Went to the Endocrinologist today in Topeka. I had a list of complaints I have been experiencing including poor sleep, sweating (unusual for me), fatigue, mood swings, anxiousness, fluctuations in blood pressure, and constipation. She told me all of them are telling her that my thyroid levels are not under control. There is a new thyroid medication out for those of us that struggle to control our levels. The new stuff is more pure and is more easily absorbed. If my insurance will approve it, I am going to try it.
She told me this all was probably caused by the C-Diff that I had last year. It caused the flora in my gut to change and as a result can cause poor absorption. That kinda makes me upset that I have struggled this long before they decided to do something. I had notified her back in August last year when I first got C-Diff and asked if I needed to watch for anything. My levels have bounced from 0.3 to 6.5 since I had C-Diff. Not sure why she is just now connecting the dots. I have had my levels checked every 6 weeks and they just kept adjusting the dosage. I didn’t know there was another medication I could try.
She asked if I wanted a referral to go back to MD Anderson for another opinion. I asked her why would I do that? She said she didn’t think I needed to go but wanted to offer it as an option. If the new medication doesn’t bring things under control within six months then we decided that might be my next step.
I’m not 100% convinced that my problems are all connected to the C-Diff though. I haven’t been able to maintain my levels for longer than three months since this all started in 2017. They went up and down before the C-Diff too. I did learn that weight can impact my levels as the more I weigh the more medication I need – or at least that is the way it is supposed to work. I have lost 20 pounds over the last six months and my levels have gone up even though the dosage I have taken has increased. The higher dose should have brought my levels down.
My body needs to have an owner’s manual to explain why it acts differently than most. She was surprised to learn the new cholesterol medication didn’t work for me. She said she hadn’t heard of anyone else having that result. In her mind that too was related to the C-Diff and the way my body metabolizes medication.
I asked her if there was something we are missing but she seems to think it is just my body not absorbing the Synthroid medication as it should be. Hoping the new medication will be the answer. If not, I will have to go get a second opinion again.
I also asked if there was anything I could be doing to help myself. She said to maintain my weight at where I am now, continue to avoid flour and sugar, and to take the medication at the same time everyday and fast for 30 – 60 minutes afterwards. Other than that she said there really wasn’t anything else I can do.
She assured me that the symptoms I have been having are all related to the uncontrolled thyroid and that is why I have been feeling kinda crummy lately. Sure hope and trust this new medication will do the trick for me and things can level out.
I stopped and got a gallon of paint before I headed to Topeka this morning. When I came back through Emporia on the way home I stopped and got some groceries. I bought a watermelon for the girls. When we went down to give it to them they were showing signs of heat stress. I set up the sprinkler and Jim threw the watermelon into their coop. Within an hour they had mostly stopped showing heat stress signs.
Jim is still here. He decided not to go to Stillwater this week. He is in the middle of fixing the girls some shade and wants to finish that project for them. The shade he has put up is really helping to keep their coop cooler already. He is putting up some supports of some sort this afternoon and will put shingles over it tomorrow.

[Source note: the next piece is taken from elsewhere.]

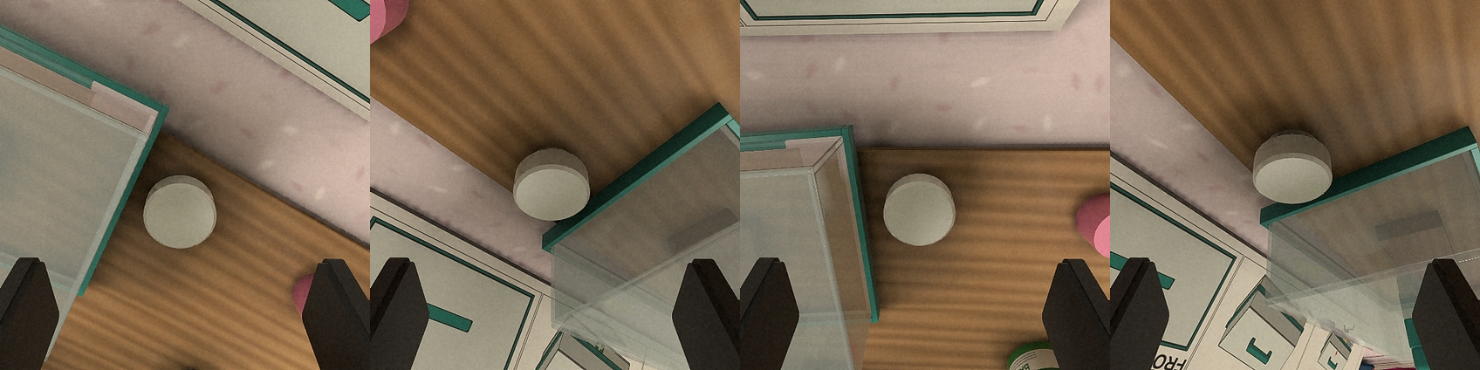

Tomorrow I am going to take the grandkids swimming. I told them they could each take a friend along. They are going to swim for two hours then I will take them to get a treat and take their friends home. Then the kids can either come out to my house for a bit or I can take them home. I invited Jim to go with us but he doesn’t like to swim so I think he is going to pass. Not sure swimming is my favorite thing to do but I will enjoy spending time with the grandkids. I’m not sure if we are going to the Emporia pool or to Cottonwood Falls. I’ll see which the kiddos would prefer.
I haven’t gotten any painting done today yet. I might be able to go down this evening when it cools down a bit and paint. I am really struggling in this heat and don’t want to make myself sick by being out in it. I worry about Jim working in it. He has been fairly good about coming up to the house and taking cool down breaks every two hours or so. It is dangerously hot out today again.
Next week it is to cool down so that may be the week I finally get to the rental house and get some painting done. Dang, I am tired of that project and need it done! I can’t paint in the evenings as the renter is there and I haven’t made it in the early morning times this week. I guess it waits for me and will get done when it gets done.
We don’t have any plans this weekend. I had thought Jim would be gone and hadn’t planned anything except for painting. I’m sure he will continue to work on the chicken coop and hopefully I will get back to painting this weekend. Someone please remind me there is life beyond painting!
The grandkids want chocolate chip cookies this week. I will bake them after sunset tonight. I hate to turn the oven on during the heat of the day. The A/C is struggling to keep up as it is.
Grateful Jim is staying home this week, grateful for my Endocrinologist and her care and concern, and grateful the grandkids agreed to hang with grandma tomorrow afternoon.